La réponse n’est pas simple, mais la plupart des paléoenvironnementalistes pensent que c’est une dégradation importante du climat qui aurait provoqué cette succession d’invasions : ce climat aurait détruit leurs récoltes et mis en danger la vie de leurs communautés, entre le IVe siècle et le XIe siècle de notre ère. Les tribus germaines seraient entrées sporadiquement sur le territoire gallo-romain à partir du IIIe siècle, en se poussant les unes les autres, et en se mêlant déjà aux populations celtes et gallo-romaines sur place. De plus, ces peuples se convertirent progressivement au christianisme à partir du Ve siècle, en modifiant profondément leur mœurs et leurs croyances. Le premier peuple germain à s’établir officiellement sur le territoire gallo-romain, avec l’assentiment de l’autorité romaine, fut les Goths, en l’an 382 et l’an 418. Les Francs, de leur côté, reçurent la permission de s’établir dans le nord-est de la Gaule romaine, en 406, à la condition de protéger militairement la frontière de la Gaule située au fleuve Rhin, contre l’invasion des autres peuples germains. Mais l’invasion continua quand-même partout sur le territoire gallo-romain . L’Empire romain s’écroula petit à petit avec l’installation de royaumes germaniques, partout en Europe.

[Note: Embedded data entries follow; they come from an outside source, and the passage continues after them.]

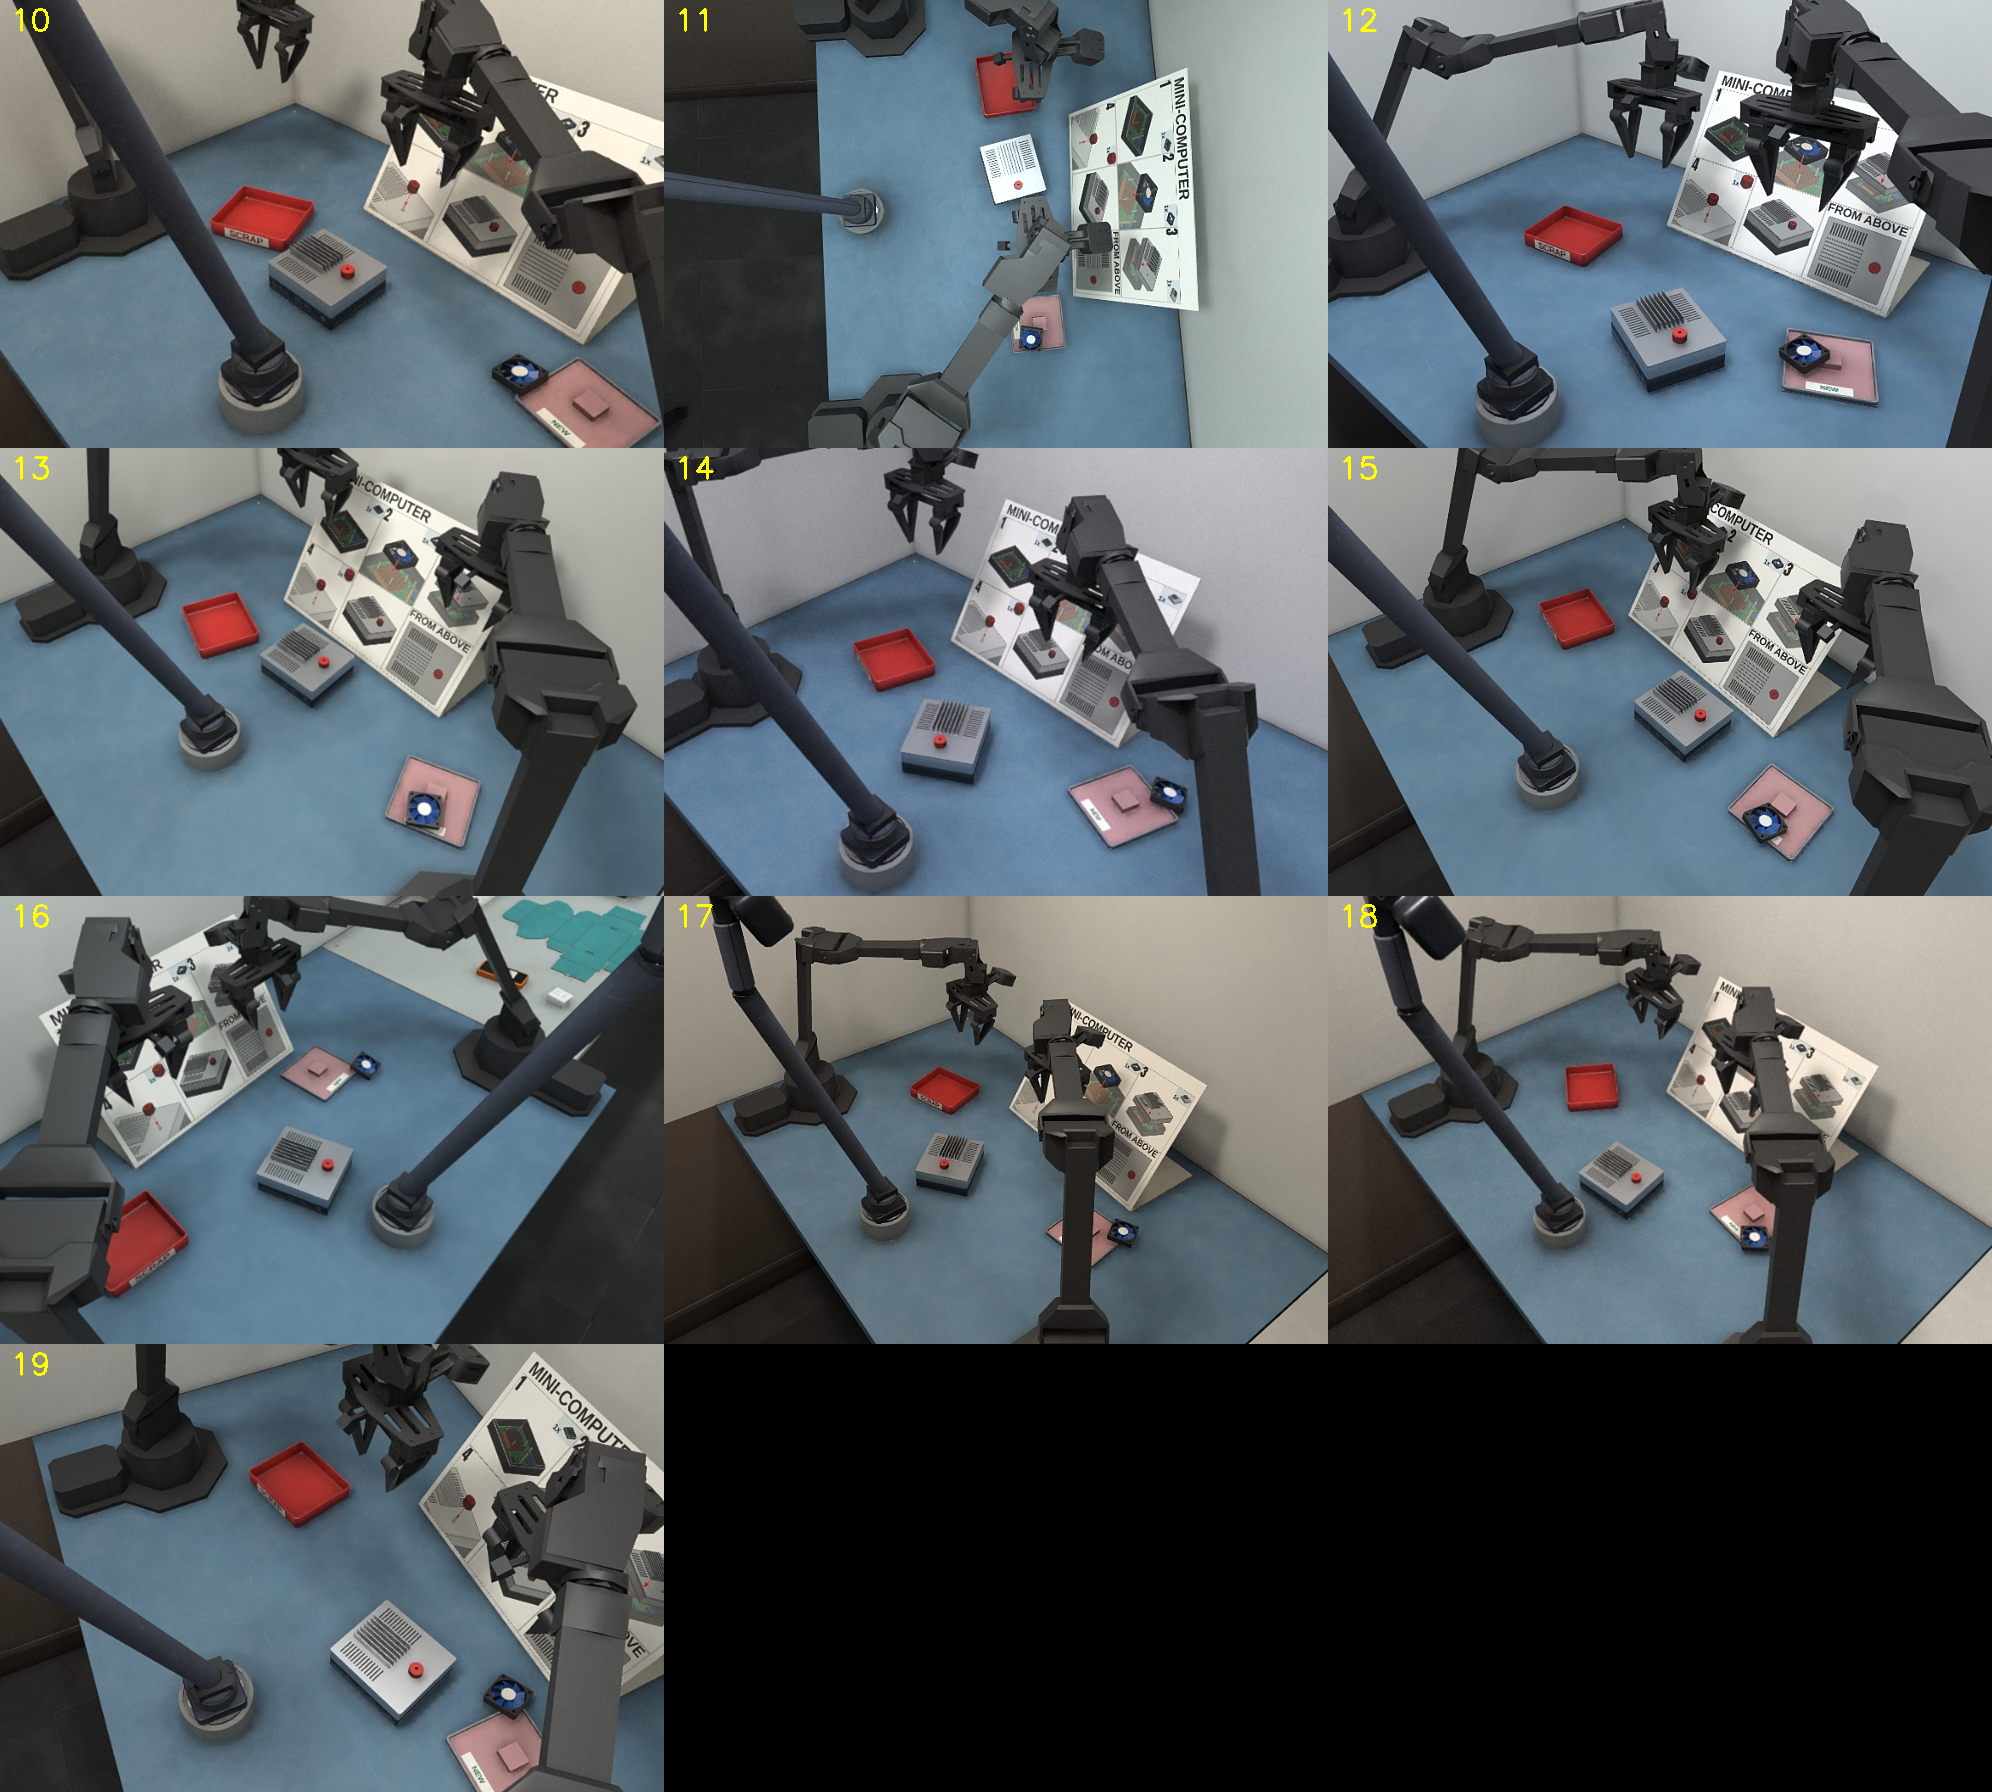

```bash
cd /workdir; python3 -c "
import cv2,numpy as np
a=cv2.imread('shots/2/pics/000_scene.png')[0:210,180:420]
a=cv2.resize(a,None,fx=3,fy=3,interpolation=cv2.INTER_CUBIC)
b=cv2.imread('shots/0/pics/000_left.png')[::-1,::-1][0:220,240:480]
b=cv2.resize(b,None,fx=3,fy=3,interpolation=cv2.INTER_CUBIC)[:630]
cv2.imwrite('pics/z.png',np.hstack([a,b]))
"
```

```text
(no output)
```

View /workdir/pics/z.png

Ce sont des tribus germaniques regroupées sous le nom de Francs qui se sont établies dans le nord de la Gaule. Les troupes franchirent donc le Rhin et pénétrèrent les régions actuelles de l’Alsace et de la Lorraine et progressivement, tout le nord de la France, y compris les régions d"où sont partis les ancêtres français des Québécois. Les Francs vivaient en petits royaumes indépendants les uns des autres. Le sud de la France fut colonisé, d'une part, par les Wisigoths dont Toulouse était la capitale (Sud-Ouest), au centre par les Burgondes dont la région s'appelle la Bourgogne aujourd’hui, et d'autre part, par les Ostrogoths qui occupèrent la Provence, au sud-est de la France.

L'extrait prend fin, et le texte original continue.